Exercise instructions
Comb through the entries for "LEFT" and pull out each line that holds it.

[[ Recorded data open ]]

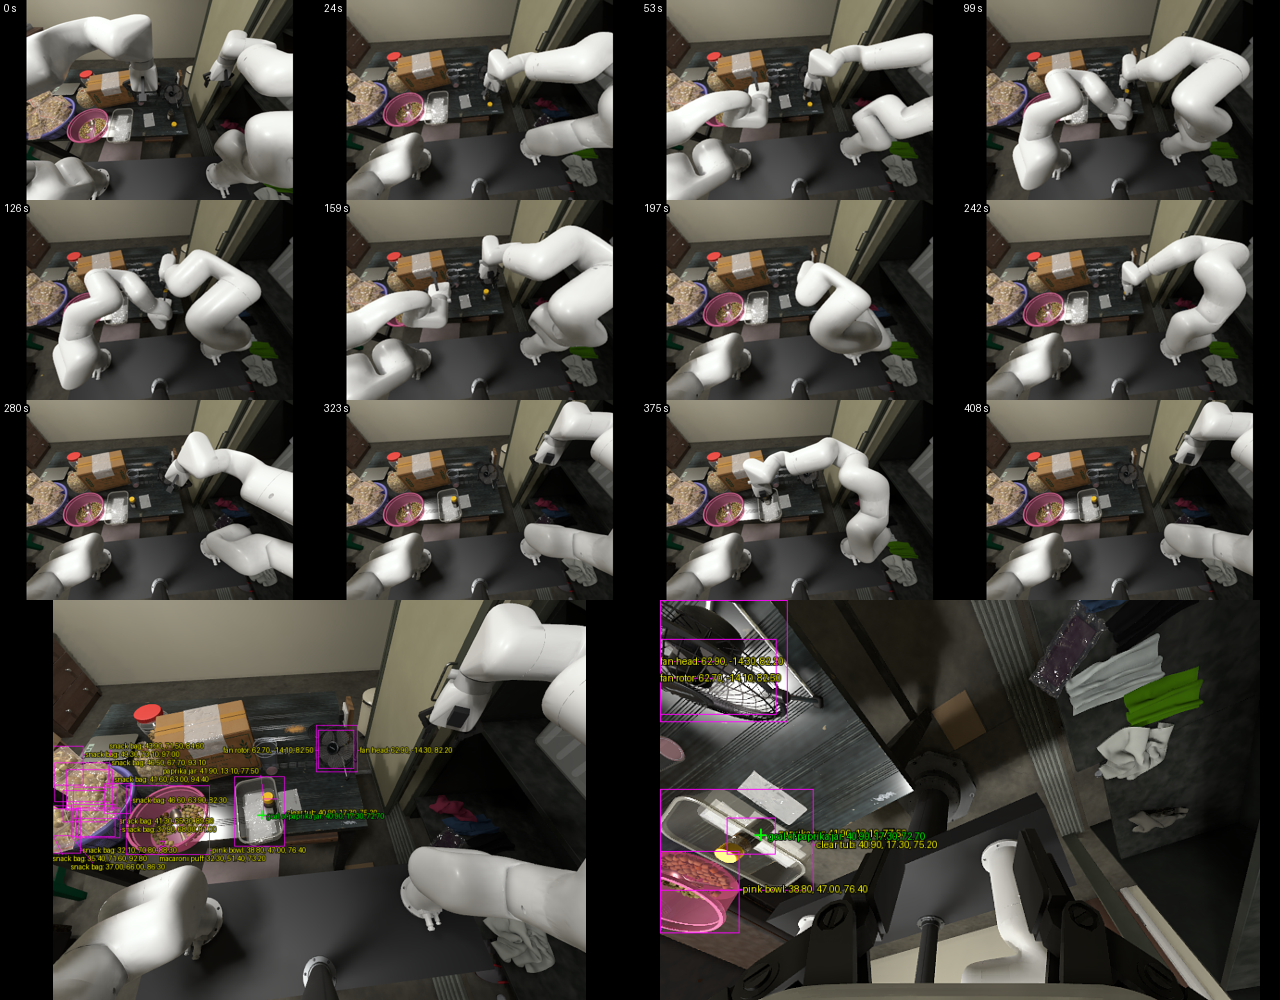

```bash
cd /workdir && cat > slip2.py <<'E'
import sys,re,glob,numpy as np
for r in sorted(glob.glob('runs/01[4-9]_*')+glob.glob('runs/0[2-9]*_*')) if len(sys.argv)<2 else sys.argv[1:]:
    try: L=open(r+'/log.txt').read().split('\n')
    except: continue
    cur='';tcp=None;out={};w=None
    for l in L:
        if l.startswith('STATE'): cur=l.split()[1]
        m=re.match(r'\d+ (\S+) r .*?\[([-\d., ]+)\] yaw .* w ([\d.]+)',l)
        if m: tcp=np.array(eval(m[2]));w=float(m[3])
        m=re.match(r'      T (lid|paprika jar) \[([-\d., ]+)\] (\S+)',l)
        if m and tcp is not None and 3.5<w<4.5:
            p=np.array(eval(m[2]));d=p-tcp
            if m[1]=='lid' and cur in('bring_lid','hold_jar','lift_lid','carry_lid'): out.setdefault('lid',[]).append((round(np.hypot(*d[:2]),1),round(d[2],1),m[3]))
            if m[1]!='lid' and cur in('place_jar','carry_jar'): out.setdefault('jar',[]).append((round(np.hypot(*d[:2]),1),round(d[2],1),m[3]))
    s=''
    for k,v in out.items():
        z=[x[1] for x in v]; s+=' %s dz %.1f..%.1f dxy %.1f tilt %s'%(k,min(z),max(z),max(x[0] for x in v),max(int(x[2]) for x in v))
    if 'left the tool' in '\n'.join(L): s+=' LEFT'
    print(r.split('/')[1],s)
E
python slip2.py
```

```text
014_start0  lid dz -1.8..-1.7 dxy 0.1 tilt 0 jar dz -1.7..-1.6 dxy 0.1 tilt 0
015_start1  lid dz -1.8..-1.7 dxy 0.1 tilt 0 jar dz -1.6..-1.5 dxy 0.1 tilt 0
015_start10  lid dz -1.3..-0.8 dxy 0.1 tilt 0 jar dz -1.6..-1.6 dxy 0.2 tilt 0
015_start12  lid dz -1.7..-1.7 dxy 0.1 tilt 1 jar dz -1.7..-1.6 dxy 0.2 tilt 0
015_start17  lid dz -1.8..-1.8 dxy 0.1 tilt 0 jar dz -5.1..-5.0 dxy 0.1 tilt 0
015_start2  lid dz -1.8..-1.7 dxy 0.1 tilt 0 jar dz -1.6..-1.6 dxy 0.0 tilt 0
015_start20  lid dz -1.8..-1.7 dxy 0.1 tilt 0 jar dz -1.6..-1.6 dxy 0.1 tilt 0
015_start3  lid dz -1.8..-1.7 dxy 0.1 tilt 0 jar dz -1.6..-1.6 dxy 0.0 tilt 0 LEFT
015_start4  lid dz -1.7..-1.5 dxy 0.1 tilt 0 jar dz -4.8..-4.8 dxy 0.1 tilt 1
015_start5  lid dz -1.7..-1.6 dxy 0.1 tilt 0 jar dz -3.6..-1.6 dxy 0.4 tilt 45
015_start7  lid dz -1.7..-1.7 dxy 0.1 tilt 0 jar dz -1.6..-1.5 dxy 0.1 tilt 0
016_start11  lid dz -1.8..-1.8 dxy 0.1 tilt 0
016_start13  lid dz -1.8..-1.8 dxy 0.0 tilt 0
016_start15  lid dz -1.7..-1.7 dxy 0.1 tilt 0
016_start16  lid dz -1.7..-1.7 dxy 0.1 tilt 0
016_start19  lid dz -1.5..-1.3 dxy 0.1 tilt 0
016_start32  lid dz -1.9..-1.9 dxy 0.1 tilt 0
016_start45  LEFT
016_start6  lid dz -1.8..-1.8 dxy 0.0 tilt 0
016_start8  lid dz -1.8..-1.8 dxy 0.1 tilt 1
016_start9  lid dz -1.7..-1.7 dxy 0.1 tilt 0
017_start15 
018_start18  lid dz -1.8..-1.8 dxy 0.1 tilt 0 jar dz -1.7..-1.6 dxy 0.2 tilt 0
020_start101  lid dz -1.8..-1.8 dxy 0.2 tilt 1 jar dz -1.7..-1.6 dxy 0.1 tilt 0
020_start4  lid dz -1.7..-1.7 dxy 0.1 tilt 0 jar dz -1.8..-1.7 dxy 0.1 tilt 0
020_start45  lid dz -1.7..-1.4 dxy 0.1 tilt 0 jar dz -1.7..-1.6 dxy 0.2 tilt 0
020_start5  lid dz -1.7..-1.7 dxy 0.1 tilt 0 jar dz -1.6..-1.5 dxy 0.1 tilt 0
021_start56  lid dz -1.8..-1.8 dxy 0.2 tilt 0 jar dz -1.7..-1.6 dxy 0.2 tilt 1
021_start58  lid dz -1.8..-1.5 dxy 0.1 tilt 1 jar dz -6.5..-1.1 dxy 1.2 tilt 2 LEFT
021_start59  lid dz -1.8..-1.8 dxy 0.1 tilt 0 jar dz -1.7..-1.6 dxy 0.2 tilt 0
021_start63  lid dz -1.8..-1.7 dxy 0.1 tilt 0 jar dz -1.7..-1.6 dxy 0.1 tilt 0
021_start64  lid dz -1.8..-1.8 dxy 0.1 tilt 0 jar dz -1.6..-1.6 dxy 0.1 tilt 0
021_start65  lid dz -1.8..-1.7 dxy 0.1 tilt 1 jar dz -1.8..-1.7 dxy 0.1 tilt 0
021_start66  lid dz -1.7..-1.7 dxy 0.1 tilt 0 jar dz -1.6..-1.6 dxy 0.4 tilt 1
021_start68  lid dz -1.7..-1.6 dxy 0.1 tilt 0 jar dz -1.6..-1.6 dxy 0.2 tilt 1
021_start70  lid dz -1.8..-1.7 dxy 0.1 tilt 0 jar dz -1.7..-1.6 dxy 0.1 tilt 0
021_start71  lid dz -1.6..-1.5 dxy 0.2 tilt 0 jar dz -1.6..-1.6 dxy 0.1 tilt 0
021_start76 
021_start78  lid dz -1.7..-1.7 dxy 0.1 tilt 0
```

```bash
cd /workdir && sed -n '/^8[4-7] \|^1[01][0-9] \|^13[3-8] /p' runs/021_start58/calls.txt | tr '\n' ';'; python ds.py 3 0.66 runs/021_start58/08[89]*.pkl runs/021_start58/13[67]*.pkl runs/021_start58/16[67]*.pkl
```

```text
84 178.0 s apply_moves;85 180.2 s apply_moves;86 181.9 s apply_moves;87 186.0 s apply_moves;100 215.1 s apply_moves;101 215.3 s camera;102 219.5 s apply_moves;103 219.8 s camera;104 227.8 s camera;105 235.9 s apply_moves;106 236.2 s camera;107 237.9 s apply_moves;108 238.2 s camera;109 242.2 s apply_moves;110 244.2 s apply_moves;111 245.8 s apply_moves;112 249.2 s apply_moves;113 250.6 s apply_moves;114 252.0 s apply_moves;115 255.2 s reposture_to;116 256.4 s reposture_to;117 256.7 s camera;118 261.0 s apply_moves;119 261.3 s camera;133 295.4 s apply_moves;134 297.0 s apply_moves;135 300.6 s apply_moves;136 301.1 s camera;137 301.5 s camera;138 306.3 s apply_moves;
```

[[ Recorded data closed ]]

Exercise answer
    if 'left the tool' in '\n'.join(L): s+=' LEFT'
015_start3  lid dz -1.8..-1.7 dxy 0.1 tilt 0 jar dz -1.6..-1.6 dxy 0.0 tilt 0 LEFT
016_start45  LEFT
021_start58  lid dz -1.8..-1.5 dxy 0.1 tilt 1 jar dz -6.5..-1.1 dxy 1.2 tilt 2 LEFT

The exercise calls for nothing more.